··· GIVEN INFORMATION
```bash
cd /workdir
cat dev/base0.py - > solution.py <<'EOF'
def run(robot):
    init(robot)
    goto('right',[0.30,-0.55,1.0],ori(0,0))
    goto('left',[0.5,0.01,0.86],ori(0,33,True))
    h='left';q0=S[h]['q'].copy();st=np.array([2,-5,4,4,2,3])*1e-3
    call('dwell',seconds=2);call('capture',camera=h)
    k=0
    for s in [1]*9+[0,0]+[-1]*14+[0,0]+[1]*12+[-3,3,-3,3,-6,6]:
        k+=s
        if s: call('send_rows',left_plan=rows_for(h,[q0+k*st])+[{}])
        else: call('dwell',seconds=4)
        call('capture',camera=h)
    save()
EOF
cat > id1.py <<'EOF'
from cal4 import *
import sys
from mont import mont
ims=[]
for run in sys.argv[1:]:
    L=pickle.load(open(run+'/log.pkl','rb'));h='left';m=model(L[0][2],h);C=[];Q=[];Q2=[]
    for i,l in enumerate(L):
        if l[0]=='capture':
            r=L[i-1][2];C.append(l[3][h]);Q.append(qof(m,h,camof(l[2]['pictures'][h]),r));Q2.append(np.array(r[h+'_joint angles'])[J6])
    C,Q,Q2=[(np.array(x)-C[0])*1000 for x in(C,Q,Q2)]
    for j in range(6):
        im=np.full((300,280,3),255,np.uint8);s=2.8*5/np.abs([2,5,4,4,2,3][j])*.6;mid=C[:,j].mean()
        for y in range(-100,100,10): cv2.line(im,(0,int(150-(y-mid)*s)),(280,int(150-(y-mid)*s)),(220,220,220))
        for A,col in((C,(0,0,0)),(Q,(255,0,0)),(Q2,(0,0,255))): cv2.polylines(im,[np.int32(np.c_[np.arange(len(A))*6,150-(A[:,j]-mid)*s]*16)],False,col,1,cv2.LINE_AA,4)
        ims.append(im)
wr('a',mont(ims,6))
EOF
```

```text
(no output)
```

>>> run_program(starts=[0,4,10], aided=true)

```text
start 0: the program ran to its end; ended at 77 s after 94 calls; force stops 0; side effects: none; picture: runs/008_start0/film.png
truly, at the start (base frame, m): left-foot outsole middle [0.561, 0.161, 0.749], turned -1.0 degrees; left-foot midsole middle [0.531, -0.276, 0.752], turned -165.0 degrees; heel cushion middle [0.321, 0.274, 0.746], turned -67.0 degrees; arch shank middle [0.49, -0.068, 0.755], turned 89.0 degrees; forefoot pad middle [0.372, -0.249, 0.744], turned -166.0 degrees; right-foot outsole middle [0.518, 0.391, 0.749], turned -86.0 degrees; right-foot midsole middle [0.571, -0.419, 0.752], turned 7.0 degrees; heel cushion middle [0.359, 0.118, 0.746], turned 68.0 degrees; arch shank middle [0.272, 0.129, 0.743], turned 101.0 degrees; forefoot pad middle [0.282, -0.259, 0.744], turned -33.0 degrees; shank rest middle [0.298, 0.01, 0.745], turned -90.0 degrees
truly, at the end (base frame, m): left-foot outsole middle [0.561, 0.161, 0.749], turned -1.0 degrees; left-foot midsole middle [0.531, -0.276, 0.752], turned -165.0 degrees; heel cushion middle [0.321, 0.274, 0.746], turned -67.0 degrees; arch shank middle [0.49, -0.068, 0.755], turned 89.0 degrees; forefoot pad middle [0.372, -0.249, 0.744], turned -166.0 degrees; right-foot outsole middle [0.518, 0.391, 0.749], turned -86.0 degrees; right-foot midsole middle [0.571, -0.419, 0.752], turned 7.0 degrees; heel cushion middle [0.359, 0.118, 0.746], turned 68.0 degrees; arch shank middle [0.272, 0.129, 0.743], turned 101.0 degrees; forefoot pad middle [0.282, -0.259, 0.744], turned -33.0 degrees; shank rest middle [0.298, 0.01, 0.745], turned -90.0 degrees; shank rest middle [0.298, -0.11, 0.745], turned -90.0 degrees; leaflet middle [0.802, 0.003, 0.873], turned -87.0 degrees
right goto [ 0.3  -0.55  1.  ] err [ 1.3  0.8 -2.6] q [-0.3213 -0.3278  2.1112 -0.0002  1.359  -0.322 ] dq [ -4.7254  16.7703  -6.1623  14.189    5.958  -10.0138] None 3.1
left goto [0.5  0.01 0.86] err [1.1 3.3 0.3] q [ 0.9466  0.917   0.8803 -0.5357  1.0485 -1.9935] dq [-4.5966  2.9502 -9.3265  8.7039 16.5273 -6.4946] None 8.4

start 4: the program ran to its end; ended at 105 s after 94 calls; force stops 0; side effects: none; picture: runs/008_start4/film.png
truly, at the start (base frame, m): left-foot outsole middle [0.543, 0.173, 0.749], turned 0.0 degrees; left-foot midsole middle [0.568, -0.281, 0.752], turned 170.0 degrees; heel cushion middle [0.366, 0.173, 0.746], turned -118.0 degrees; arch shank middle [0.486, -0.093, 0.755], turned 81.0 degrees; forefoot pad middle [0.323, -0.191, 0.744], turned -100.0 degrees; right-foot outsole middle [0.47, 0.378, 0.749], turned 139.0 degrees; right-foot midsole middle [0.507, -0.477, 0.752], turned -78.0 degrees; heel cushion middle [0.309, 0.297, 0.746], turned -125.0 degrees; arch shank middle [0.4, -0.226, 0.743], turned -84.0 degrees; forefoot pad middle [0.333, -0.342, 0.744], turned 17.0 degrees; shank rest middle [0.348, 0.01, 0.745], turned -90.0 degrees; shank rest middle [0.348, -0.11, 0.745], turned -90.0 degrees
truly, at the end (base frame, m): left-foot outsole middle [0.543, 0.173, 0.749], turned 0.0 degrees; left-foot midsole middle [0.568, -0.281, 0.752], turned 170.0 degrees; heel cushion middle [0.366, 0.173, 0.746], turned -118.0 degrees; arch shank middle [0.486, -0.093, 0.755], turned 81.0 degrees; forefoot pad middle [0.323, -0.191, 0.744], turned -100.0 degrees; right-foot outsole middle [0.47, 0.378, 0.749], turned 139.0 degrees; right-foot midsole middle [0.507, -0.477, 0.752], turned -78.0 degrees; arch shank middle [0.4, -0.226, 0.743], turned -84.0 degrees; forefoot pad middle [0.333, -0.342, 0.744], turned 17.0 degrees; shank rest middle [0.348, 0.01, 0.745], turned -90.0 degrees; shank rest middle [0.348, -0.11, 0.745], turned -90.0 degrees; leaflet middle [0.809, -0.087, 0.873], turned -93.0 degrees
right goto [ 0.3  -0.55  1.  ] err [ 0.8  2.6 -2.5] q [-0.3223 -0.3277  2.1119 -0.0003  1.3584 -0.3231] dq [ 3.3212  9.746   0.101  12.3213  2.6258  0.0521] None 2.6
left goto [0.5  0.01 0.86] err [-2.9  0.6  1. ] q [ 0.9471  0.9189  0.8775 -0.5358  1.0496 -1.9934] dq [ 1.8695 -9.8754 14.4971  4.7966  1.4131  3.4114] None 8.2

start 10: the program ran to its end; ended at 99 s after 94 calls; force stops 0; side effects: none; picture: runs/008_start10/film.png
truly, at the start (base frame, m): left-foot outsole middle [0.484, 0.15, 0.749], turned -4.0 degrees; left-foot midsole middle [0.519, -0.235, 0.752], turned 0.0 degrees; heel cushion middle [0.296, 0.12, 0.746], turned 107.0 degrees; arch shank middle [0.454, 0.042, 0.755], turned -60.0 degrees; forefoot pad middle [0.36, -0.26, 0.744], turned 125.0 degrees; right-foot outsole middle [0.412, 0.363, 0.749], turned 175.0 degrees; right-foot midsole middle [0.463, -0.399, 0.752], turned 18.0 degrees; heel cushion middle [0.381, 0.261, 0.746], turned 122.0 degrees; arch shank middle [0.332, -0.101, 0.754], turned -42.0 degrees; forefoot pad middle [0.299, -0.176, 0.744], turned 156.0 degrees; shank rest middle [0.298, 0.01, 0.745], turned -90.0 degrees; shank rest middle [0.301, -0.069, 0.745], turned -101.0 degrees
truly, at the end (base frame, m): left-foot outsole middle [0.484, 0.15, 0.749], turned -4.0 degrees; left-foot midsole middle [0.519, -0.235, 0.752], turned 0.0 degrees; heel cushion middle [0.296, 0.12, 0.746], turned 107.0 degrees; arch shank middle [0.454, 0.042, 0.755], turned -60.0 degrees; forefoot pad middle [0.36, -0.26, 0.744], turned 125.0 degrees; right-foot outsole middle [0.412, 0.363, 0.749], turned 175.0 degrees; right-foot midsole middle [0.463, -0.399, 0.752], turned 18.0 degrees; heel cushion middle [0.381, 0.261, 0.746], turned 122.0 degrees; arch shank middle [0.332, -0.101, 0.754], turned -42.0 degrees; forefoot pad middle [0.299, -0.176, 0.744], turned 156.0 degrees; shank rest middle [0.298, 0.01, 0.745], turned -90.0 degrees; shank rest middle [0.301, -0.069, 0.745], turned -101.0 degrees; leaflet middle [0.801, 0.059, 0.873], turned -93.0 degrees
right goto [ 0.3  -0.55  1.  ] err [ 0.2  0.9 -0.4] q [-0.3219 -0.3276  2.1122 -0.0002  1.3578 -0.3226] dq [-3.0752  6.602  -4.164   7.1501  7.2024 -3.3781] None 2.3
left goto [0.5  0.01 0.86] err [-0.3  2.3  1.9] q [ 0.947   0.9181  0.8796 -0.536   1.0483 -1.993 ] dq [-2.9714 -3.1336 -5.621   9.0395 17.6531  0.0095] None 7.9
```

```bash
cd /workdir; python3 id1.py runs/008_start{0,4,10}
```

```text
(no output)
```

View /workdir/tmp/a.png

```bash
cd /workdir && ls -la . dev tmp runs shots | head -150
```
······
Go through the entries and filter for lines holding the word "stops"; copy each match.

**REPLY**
start 0: the program ran to its end; ended at 77 s after 94 calls; force stops 0; side effects: none; picture: runs/008_start0/film.png
start 4: the program ran to its end; ended at 105 s after 94 calls; force stops 0; side effects: none; picture: runs/008_start4/film.png
start 10: the program ran to its end; ended at 99 s after 94 calls; force stops 0; side effects: none; picture: runs/008_start10/film.png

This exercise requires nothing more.